3D printing technology is a more accurate tool than an experienced surgeon in performing femoral bone tunnels in multi-ligament knee injuries
Purpose
Current surgical methods for multi-ligament knee reconstruction involve the creation of several reconstruction tunnels in the distal femur. However, the limited bone mass in the knee increases the risk of tunnel convergence. Increasing the accuracy of tunnel direction can minimize tunnel collision during anatomical reconstruction. 3D-printed patient-specific instrumentation (PSI) has gained prominence in orthopaedic surgery due to its precision.
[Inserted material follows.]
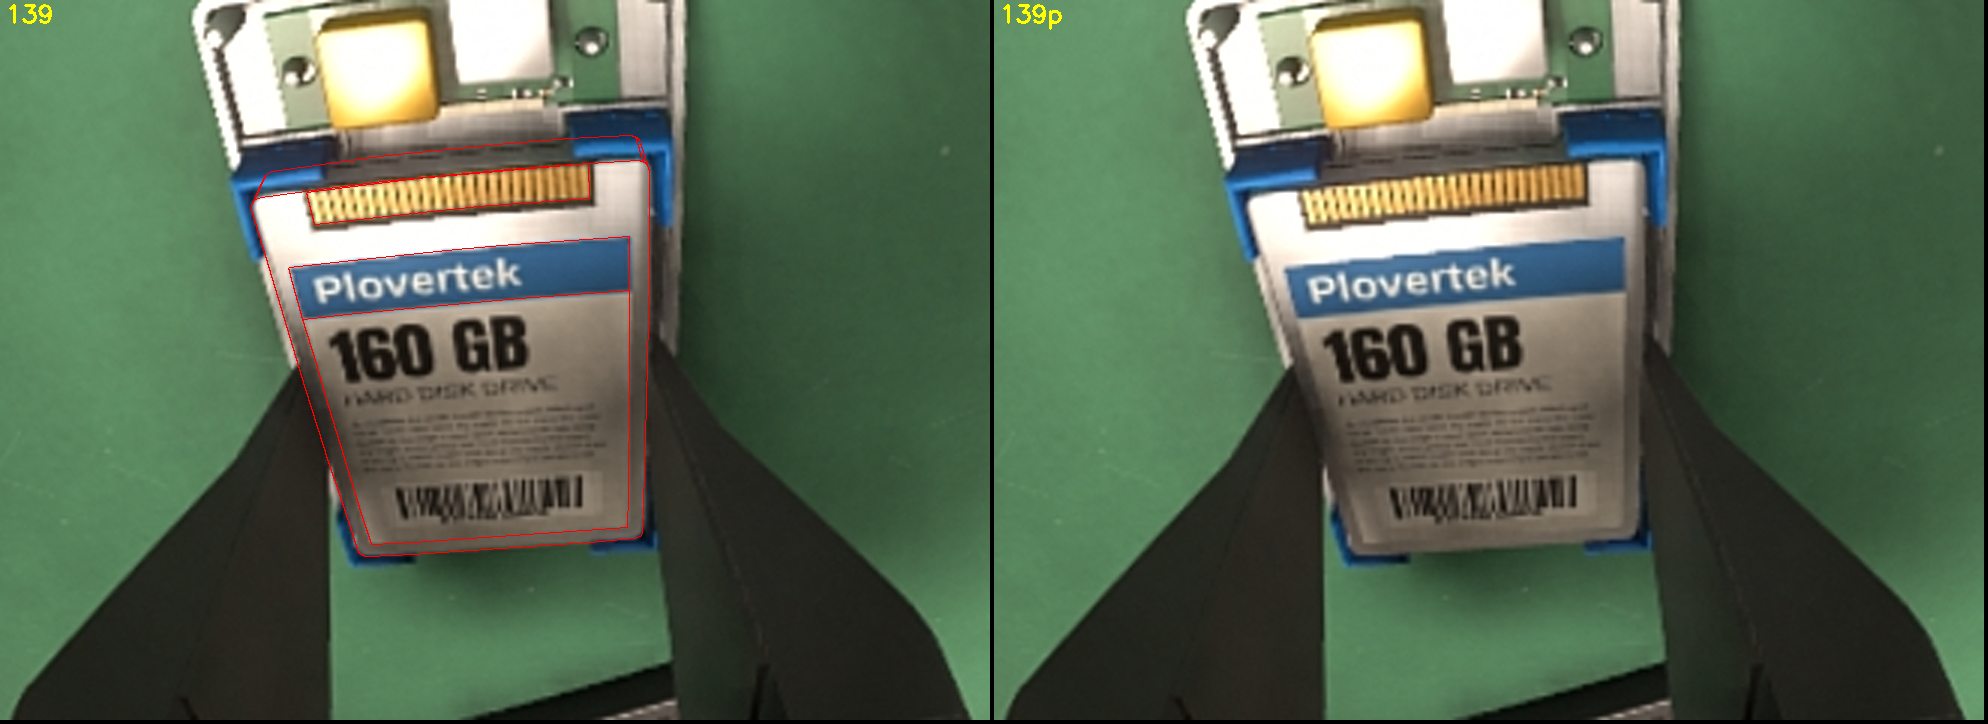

This study aims to compare the accuracy of PSI with that of the ‘freehand’ approach by an experienced surgeon for drilling the medial and lateral femoral tunnels while adhering to the recommended angulations for multi-ligament knee injuries.
Methods
Ten cadaveric knees underwent computerized tomography (CT) scans to identify anatomical femoral attachments of the lateral collateral ligament (LCL), popliteal tendon (PT), medial collateral ligament (MCL) and posterior oblique ligament (POL). Using Materialise Mimics Medical v25.0 software, virtual planning of a bone tunnel for each ligament was performed, and a total of four tunnels per knee were obtained. Ten PSIs were designed for five knees: five for the medial side and five for the lateral side. The first five knees were operated on via PSI, and the other five knees were operated on by an experienced surgeon using freehand drilling based on preoperative plans. The angular deviation and entry point were assessed by overlaying post-operative CT images onto preoperative CT images.
Results
In the freehand group, the median angular deviation was 22.3°, with an interquartile range (IQR) of 17.6–25.2°. The PSI group presented a significantly greater accuracy in angular deviation for femoral tunnels of 5.7°, with an IQR of 4–8.2° (p < 0.001). Compared with that in the preoperative planning group, the median entry point distance in the freehand group was 5.5 mm, with an IQR of 2.6–8.8 mm. The PSI group had a median entry point distance of 4.2 mm, with an IQR of 3.6–5.7 mm (p = n.s).
Conclusions
Compared with the freehand technique performed by an experienced surgeon, PSI demonstrated significantly greater accuracy in terms of the mean angular deviation.